The present invention configured as described above allows the high frequency oscillated in the magnetron (not shown in the figure) to be transmitted into the cooking chamber through the waveguide 200 and then hit each plate constituting the cavity 100 and then delivered to the food put in the cooking chamber. It is a known technical configuration.

However, the most important technical configuration of the present invention is that the stepped portion 111 is formed on one side plate 101 and the rear plate 102 in which the waveguide 200 of each plate constituting the cavity 100 is formed and an arc-shaped reflection groove portion ( When the high frequency through the waveguide 200 is irradiated into the cooking chamber and hits the side plate 101 and the rear plate 102 to form 110, the length L and the width W formed on the inner surface of the thick plate 102 as shown in FIG. 3. By the reflecting groove 110 having a), the focal point F of the high frequency is formed to the left and right of the food, and also the reflection having the length L and the width W formed on the inner surface of the side plate 101 as shown in FIG. 4. The focus 110 of the high frequency is formed by the groove 110 up and down the food, and the entire food passes through these focal points by rotating the tray, so that more uniform and efficient cooking is possible.

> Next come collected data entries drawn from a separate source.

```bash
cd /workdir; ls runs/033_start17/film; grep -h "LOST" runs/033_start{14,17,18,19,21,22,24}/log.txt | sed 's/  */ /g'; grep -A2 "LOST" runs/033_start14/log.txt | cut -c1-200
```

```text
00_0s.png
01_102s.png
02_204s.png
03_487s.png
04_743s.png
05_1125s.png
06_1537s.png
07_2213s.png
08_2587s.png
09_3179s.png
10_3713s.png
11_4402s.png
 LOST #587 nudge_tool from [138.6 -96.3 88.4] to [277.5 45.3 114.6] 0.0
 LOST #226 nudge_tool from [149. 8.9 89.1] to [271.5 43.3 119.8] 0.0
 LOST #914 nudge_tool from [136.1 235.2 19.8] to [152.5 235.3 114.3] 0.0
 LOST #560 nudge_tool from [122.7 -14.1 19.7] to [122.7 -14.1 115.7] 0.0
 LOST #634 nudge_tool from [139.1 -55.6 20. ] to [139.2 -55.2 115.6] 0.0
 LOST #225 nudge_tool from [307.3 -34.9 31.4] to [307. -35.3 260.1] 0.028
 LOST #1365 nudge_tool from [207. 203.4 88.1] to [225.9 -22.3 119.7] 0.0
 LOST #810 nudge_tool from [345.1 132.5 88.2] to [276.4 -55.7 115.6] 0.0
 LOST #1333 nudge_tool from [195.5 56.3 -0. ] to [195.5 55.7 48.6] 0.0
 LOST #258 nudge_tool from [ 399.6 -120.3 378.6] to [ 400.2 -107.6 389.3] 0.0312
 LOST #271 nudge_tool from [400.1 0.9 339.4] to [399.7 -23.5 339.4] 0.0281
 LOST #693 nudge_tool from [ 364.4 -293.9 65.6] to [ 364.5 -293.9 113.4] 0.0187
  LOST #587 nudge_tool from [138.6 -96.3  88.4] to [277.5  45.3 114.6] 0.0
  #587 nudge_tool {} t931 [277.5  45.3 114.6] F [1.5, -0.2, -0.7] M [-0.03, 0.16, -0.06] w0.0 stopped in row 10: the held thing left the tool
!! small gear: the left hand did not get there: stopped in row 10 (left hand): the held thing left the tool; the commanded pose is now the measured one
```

At this time, the radius of curvature of the arc forming the reflecting groove 110 is determined by the focal length f such that the focal point F is located in the food.

That is, the present invention is a high frequency because the injection method by the reflection groove 110 formed in the side plate 101 and the rear plate 102 of the cavity 100 in addition to the dispersion method by the conventional tray (not shown) The dispersion efficiency of is further improved.

In addition, the reflecting groove 110 may be formed on the top plate and the front plate as well as the side plate 101 and the rear plate 102.

In addition, the shape of the reflective groove 110 formed on the side plate 101 and the rear plate 102 are opposite to each other, that is, the reflective groove 110 formed on the side plate 101 has a stepped portion 111 formed up and down and left and right. Is formed in an arc shape, the reflecting groove 110 formed on the back plate 102 is formed so that the stepped portion 111 is formed to the left and right, and the upper and lower arcs, so that the focus direction of the high frequency up and down, left and right different from each other Is evenly delivered to food.

As described above, the present invention forms a reflection groove in one side plate and a rear plate of a plurality of plates constituting the cavity, and when the high frequency enters the cooking chamber and hits the side plate and the rear plate, the food is moved into a focus formed up, down, left and right by the reflection groove. By rotating the food is prevented from being locally heated, the food is heated evenly, thereby improving the cooking efficiency of the food, which is a very useful design that can improve the taste of the food.

Claims (3)

In forming the cavity of the microwave oven, one side side plate 101 and the rear plate 102 of each plate constituting the cavity 100 are formed with stepped portions 111 up and down, and the left and right reflection grooves 110 formed in an arc shape. Microwave high frequency dispersion structure, characterized in that formed by The microwave high frequency dispersion structure of claim 1, wherein the width L and the length W of the reflective groove 110 formed on the side plate 101 and the rear plate 102 are formed differently. The microwave dispersion structure of the microwave oven according to claim 1, wherein the reflection grooves 110 formed on the side plate 101 and the rear plate 102 are formed to be opposite to each other.